Einem Roman vorzuwerfen, er wäre konstruiert, zeugt von Ahnungslosigkeit. Wer sich jemals mit Robert Musils "Mann ohne Eigenschaften" beschäftigt hat, weiss, mit welch mathematischer Akribie der Dichter an der Architektur seines Mammutwerks gearbeitet hat. Rosamunde Pilchers Romanen muss man aber vorwerfen, dass die Konstruktion sich vor die Dichtung schiebt.
Der ZDF-Zweiteiler "Die andere Frau" kann, trotz aufwändiger Produktion und ambitionierten schauspielerischen Leistungen, nicht verbergen, wie schlicht die Vorstellungswelt der Autorin eigentlich ist. Ihren Erfolg macht aus, das die Zuschauerinnen - dass Männer sich freiwillig soviel Herzkino antun, darf von vornherein ausgeschlossen werden - immer mit denselben Klischees bedient werden: begüterter, in Villen oder Schlössern lebender britischer Mittelstand bringt andrer Leute Arbeitstag damit zu, über das Leben im Allgemeinen und die Liebe im Besonderen zu reflektieren, wobei der eine oder andere Schicksalsschlag die Idylle romanverlängernd bedroht.

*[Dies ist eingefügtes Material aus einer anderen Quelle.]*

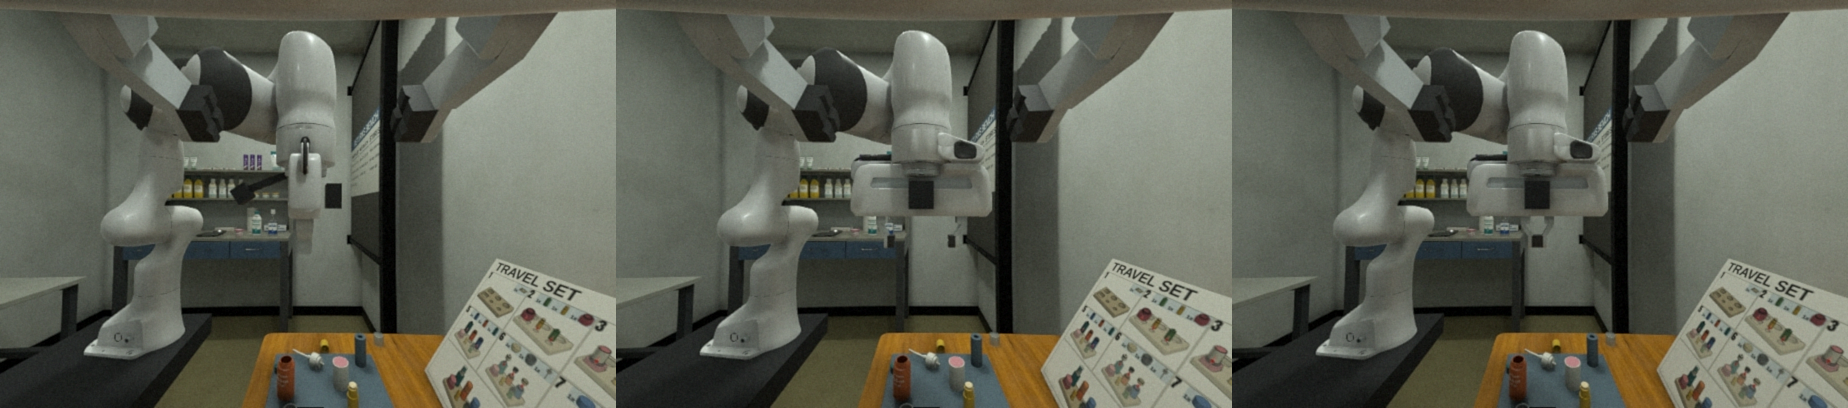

Der Mann ist, aus der Pilcher-Sicht, an sich ein Schwein. In "Die andere Frau" spricht die trauernde Witwe Rebecca Kendall von ihrem bei einem Flugzeugunglück getöteten Ehemann von der Intensität, mit der dieser Wirklichkeit erfahren habe:"Es hätte für zwei Leben gereicht." Zu diesem Zeitpunkt ahnt die gute Frau noch nicht, dass ihr Mann tatsächlich ein bigamistisches Doppelleben geführt hat. Auch der Vater der anderen Ehefrau hatte seine Familie im Stich gelassen. Höhepunkt des virilen Bösen ist allerdings der fiese Bruder des Verunglückten: Rupert Everetts darstellerische Leistung besteht tatsächlich darin, stereotyp böse drein zu schauen .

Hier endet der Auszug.